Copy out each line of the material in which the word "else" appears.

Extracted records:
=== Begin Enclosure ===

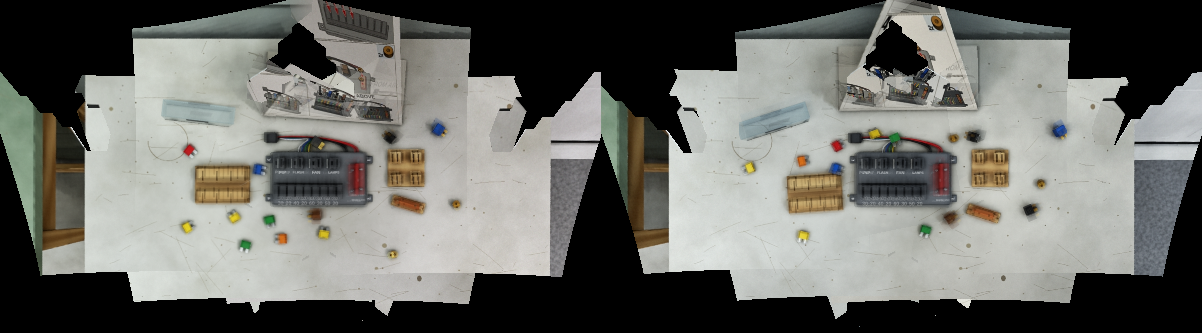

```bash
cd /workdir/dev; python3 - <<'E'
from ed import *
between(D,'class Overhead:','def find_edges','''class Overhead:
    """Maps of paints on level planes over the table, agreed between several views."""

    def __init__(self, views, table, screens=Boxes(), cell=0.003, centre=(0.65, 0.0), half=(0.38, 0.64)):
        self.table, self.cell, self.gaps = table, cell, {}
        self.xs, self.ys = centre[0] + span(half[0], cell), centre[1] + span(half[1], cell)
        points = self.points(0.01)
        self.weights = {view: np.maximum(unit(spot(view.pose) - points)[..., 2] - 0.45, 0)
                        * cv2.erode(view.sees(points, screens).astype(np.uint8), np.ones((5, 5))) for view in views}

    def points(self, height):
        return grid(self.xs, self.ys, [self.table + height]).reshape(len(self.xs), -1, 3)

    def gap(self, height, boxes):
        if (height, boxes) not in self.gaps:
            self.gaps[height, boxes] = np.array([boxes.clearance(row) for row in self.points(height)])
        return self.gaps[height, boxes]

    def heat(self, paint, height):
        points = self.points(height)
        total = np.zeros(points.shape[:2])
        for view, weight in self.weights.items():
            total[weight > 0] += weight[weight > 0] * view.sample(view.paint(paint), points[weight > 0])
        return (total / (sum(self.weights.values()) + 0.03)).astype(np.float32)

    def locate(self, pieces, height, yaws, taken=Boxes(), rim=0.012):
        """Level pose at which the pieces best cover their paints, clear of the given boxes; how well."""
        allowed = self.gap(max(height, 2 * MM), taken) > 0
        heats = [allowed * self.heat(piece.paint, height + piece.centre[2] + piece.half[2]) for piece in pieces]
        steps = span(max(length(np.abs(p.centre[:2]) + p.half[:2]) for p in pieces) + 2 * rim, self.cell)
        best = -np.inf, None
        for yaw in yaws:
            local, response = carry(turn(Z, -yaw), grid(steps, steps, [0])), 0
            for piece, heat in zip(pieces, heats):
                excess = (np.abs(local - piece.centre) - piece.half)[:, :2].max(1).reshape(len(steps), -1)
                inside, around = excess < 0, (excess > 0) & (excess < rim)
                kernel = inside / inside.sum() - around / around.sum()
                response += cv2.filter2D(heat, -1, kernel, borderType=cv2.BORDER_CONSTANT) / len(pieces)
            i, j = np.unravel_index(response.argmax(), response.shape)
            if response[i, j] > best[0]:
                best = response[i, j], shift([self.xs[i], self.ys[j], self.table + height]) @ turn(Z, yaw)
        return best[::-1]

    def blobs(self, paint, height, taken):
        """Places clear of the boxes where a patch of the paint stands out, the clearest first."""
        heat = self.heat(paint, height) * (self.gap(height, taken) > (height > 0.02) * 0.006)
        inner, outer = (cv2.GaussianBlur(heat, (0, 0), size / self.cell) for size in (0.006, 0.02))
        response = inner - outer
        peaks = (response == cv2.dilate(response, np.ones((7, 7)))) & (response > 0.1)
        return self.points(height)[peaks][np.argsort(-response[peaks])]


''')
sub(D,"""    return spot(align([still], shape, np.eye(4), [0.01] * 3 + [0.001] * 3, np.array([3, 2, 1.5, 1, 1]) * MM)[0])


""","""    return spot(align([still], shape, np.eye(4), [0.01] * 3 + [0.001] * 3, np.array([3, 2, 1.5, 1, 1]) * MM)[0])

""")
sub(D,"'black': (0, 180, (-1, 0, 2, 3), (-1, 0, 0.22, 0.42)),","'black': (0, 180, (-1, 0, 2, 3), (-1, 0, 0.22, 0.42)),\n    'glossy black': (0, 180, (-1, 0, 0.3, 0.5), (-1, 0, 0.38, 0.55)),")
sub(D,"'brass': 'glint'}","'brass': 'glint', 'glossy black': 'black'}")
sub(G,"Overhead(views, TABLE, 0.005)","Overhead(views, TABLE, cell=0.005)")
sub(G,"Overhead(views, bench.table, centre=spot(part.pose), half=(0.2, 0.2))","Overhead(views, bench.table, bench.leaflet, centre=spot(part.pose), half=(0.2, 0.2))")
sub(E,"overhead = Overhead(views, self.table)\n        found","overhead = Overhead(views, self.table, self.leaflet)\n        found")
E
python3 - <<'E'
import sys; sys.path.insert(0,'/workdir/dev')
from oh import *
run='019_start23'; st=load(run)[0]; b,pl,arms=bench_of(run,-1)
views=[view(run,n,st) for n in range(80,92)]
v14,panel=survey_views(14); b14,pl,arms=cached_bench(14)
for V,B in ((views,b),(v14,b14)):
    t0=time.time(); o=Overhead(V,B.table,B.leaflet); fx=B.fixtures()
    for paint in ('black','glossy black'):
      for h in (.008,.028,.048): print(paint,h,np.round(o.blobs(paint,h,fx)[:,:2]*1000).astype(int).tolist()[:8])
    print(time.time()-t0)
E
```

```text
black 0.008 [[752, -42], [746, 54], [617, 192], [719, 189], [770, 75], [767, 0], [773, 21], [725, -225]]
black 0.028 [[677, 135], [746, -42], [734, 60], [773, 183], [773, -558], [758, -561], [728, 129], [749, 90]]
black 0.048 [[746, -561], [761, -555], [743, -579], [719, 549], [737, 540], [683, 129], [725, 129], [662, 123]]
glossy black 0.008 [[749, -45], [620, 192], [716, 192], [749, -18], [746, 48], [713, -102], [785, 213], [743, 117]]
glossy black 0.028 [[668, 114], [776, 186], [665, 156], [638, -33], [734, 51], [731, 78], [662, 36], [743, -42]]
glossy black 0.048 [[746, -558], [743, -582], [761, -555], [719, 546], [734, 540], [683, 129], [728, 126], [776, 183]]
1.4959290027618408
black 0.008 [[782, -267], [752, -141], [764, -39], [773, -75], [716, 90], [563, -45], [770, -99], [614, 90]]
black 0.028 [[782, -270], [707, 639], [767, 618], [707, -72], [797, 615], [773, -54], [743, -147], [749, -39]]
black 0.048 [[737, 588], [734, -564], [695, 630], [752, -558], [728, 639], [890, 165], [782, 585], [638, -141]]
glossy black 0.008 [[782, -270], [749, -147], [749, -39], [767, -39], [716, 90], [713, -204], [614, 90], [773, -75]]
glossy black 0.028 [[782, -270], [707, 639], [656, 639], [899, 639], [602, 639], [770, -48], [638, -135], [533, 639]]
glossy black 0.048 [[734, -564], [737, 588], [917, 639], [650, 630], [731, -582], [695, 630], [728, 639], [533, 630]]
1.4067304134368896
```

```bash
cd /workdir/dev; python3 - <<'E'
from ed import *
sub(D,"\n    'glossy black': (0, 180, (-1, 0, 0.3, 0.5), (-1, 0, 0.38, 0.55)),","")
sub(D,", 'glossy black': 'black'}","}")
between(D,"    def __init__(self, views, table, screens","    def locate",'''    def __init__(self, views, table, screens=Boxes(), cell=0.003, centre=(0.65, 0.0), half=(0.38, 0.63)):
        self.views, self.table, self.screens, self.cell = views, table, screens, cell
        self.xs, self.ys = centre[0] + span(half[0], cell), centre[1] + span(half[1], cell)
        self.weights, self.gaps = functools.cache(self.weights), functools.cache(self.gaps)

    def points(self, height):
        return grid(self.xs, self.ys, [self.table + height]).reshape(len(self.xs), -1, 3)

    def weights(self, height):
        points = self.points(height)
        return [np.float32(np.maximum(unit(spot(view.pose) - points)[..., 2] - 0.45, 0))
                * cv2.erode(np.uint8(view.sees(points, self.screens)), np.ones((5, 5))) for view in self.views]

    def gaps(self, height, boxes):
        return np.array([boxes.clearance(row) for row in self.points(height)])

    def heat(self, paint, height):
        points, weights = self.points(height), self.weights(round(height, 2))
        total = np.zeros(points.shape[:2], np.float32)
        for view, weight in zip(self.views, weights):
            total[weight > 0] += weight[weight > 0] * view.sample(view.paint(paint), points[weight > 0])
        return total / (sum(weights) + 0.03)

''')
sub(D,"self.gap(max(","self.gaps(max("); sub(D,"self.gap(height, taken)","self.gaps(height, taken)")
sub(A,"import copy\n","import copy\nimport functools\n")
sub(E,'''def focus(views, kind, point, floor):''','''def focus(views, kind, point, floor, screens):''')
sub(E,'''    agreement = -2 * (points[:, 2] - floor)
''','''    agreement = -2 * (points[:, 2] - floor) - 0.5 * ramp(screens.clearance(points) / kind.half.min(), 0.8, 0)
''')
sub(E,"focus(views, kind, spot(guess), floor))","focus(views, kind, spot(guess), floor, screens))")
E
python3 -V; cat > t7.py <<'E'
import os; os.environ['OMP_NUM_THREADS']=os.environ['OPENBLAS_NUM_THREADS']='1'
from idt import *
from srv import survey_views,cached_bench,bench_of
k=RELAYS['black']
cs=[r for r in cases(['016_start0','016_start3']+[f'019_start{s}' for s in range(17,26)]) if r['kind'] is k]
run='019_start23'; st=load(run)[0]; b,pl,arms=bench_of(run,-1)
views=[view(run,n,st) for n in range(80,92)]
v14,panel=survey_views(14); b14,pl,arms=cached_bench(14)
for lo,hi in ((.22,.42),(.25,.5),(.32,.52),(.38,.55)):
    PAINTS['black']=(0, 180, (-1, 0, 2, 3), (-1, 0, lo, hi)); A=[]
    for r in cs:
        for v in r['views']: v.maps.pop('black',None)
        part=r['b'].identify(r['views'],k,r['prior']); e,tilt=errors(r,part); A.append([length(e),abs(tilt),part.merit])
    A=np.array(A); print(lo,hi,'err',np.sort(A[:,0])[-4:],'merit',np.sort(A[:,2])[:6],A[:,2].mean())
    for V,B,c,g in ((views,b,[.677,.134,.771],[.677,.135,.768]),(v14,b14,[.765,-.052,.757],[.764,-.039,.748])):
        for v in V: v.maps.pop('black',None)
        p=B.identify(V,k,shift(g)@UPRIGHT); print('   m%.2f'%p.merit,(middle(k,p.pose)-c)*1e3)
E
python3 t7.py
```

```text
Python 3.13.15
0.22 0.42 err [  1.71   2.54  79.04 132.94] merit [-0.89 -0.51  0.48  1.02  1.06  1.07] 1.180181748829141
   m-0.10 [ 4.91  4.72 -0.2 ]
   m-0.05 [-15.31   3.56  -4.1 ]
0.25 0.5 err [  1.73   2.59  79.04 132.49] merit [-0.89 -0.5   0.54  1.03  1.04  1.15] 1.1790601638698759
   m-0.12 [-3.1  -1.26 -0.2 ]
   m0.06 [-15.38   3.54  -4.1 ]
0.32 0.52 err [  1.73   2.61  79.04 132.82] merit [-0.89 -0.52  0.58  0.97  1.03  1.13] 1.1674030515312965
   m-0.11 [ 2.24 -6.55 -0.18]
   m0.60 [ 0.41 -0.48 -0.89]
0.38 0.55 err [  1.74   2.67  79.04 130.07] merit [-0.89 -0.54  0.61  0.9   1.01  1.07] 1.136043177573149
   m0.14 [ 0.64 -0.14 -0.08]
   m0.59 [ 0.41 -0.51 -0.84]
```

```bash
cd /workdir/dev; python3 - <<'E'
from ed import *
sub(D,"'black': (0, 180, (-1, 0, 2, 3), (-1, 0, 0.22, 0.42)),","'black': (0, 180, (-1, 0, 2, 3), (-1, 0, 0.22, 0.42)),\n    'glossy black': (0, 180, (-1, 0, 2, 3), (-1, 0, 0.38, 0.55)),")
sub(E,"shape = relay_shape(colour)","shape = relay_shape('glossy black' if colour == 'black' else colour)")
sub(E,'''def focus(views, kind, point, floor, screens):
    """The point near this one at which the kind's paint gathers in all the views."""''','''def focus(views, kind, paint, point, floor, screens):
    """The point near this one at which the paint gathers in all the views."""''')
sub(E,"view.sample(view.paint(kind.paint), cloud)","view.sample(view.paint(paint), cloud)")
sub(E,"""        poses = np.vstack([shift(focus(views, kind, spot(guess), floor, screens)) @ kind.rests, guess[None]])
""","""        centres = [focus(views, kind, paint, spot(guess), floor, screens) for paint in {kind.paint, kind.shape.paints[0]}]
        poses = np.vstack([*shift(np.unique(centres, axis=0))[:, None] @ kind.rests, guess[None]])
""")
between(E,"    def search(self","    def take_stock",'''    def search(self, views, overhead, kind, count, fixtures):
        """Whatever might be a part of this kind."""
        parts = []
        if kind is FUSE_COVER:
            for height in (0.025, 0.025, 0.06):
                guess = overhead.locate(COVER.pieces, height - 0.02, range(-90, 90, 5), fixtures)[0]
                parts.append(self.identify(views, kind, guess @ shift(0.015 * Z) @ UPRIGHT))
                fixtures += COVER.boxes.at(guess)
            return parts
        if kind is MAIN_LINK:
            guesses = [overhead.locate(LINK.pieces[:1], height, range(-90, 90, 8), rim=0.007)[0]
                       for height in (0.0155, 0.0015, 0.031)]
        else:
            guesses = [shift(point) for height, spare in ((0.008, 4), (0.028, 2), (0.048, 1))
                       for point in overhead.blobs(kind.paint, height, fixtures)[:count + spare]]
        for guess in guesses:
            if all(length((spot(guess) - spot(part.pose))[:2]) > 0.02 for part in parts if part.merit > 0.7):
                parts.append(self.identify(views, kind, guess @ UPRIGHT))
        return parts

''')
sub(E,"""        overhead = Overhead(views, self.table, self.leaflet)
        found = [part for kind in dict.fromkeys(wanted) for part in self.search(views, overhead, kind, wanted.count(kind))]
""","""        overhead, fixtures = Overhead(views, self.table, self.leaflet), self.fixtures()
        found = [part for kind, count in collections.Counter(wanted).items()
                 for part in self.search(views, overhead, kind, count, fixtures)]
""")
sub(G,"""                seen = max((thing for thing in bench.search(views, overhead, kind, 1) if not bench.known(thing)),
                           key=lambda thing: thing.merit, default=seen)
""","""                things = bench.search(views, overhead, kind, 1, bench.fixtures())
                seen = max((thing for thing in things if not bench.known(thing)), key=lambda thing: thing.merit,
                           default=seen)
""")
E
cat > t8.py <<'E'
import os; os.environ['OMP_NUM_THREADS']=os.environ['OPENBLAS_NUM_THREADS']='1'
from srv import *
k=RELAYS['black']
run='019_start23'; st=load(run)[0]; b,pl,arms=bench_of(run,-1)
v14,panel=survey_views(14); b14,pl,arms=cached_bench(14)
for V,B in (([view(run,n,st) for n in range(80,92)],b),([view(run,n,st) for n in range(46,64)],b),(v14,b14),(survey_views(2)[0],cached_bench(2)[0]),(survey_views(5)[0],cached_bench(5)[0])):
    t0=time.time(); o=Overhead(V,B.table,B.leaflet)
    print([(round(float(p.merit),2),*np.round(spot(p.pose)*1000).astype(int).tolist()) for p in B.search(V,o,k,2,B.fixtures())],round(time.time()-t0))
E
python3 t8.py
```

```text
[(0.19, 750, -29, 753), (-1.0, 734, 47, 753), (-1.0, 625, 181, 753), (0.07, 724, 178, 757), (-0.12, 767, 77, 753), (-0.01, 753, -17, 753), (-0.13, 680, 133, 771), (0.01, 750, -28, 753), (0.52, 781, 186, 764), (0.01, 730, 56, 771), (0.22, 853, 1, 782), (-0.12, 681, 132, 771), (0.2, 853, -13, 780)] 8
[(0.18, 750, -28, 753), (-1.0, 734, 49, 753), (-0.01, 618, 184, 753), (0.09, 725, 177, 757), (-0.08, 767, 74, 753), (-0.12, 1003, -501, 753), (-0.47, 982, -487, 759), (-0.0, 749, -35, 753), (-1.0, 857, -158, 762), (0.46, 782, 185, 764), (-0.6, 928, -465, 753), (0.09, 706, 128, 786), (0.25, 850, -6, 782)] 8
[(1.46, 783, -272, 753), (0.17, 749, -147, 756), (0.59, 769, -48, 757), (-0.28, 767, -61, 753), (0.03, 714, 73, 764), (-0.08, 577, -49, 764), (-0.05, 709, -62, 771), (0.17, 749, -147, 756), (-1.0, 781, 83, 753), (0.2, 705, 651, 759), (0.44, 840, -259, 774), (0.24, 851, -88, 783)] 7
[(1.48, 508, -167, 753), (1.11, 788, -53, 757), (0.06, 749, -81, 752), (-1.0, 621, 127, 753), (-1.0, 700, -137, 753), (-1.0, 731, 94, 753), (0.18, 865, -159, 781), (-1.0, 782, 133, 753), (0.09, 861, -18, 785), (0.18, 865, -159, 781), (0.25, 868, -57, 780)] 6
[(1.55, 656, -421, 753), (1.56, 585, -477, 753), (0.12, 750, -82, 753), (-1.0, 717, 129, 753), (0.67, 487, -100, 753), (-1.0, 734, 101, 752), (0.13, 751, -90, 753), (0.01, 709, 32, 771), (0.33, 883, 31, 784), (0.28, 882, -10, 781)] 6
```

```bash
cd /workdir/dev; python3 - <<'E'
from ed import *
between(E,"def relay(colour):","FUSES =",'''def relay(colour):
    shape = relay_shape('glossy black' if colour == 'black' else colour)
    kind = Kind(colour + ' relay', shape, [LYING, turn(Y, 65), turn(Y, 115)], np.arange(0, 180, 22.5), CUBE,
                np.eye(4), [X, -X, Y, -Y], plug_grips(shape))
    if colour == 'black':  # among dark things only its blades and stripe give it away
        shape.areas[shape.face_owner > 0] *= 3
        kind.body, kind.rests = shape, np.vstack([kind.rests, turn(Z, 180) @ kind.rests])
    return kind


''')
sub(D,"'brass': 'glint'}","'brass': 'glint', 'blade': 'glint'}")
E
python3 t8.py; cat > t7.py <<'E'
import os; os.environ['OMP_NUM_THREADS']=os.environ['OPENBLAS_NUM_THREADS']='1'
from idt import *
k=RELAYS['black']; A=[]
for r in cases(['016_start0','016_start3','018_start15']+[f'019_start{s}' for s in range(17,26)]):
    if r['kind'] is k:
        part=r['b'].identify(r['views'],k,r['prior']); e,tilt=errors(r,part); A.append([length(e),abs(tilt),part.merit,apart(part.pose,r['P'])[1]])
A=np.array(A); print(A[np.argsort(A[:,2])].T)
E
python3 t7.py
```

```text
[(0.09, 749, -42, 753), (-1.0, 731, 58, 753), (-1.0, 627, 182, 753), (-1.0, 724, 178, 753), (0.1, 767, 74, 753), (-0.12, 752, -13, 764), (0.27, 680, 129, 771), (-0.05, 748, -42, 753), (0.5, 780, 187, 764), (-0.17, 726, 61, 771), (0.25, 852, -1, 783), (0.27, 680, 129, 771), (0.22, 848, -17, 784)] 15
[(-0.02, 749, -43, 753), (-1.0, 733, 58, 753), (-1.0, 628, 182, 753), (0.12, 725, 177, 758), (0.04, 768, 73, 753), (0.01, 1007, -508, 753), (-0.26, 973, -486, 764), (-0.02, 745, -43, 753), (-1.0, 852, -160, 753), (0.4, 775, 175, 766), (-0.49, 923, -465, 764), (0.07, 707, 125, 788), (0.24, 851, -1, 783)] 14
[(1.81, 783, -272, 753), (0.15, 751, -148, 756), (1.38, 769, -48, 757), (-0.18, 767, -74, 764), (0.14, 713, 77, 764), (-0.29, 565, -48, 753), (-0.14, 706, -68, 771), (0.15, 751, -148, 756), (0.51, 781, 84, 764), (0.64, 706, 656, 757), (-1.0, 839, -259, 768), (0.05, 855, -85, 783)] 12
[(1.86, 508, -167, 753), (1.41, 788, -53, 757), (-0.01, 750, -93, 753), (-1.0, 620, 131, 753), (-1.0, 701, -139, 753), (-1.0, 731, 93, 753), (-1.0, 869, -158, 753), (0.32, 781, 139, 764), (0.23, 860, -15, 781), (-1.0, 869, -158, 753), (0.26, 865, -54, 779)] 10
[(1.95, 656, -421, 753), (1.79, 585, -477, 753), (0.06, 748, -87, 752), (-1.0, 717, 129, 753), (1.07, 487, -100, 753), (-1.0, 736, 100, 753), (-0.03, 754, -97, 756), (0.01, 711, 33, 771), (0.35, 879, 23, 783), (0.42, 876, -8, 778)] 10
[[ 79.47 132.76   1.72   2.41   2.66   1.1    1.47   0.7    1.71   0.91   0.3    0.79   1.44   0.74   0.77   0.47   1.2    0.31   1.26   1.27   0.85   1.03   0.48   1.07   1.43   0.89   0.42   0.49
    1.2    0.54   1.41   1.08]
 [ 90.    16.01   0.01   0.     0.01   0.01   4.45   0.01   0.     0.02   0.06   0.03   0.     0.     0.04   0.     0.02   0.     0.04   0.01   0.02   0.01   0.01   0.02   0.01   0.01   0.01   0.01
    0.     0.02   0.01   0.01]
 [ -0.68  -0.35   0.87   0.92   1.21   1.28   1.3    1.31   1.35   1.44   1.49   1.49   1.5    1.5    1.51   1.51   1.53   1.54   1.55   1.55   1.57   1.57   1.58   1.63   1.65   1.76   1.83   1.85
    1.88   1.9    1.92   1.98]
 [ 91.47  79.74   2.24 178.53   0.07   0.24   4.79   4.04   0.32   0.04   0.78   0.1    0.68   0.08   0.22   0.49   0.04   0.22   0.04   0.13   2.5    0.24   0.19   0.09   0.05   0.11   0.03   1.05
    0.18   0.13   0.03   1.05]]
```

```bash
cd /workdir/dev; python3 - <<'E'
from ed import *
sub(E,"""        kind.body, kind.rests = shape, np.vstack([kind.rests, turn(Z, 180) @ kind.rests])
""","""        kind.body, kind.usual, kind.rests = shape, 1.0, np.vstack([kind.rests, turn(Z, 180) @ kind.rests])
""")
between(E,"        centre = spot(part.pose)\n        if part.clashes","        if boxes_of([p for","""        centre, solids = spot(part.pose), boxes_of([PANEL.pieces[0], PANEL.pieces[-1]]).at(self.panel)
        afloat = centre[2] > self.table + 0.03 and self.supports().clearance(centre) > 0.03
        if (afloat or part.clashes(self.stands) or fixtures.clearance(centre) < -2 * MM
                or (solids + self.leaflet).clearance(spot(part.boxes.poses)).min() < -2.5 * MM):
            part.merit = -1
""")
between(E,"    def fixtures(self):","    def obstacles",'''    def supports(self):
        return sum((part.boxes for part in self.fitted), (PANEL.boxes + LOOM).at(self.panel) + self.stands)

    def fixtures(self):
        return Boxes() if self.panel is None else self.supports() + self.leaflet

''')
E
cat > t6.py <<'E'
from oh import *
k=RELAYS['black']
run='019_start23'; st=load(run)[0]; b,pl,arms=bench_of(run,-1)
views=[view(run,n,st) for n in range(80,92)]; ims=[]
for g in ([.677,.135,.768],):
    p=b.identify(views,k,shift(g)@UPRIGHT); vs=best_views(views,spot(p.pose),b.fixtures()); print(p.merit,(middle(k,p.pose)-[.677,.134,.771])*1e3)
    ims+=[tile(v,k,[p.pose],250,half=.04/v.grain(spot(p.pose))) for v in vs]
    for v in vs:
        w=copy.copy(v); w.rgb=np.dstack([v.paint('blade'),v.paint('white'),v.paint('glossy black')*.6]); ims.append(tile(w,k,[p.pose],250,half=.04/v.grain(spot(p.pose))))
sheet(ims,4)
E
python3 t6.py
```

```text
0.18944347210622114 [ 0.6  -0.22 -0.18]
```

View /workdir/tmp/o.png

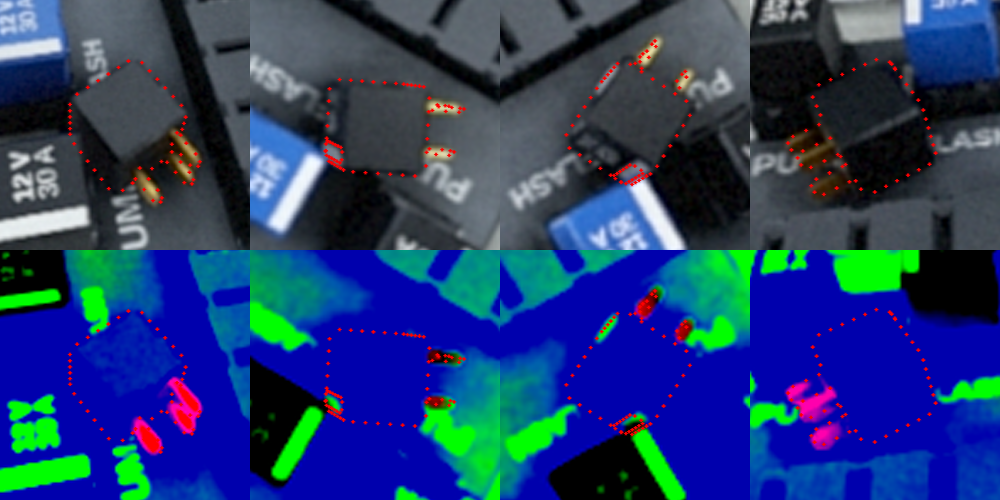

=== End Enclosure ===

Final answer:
sub(E,"shape = relay_shape(colour)","shape = relay_shape('glossy black' if colour == 'black' else colour)")
        else:
    shape = relay_shape('glossy black' if colour == 'black' else colour)
        return Boxes() if self.panel is None else self.supports() + self.leaflet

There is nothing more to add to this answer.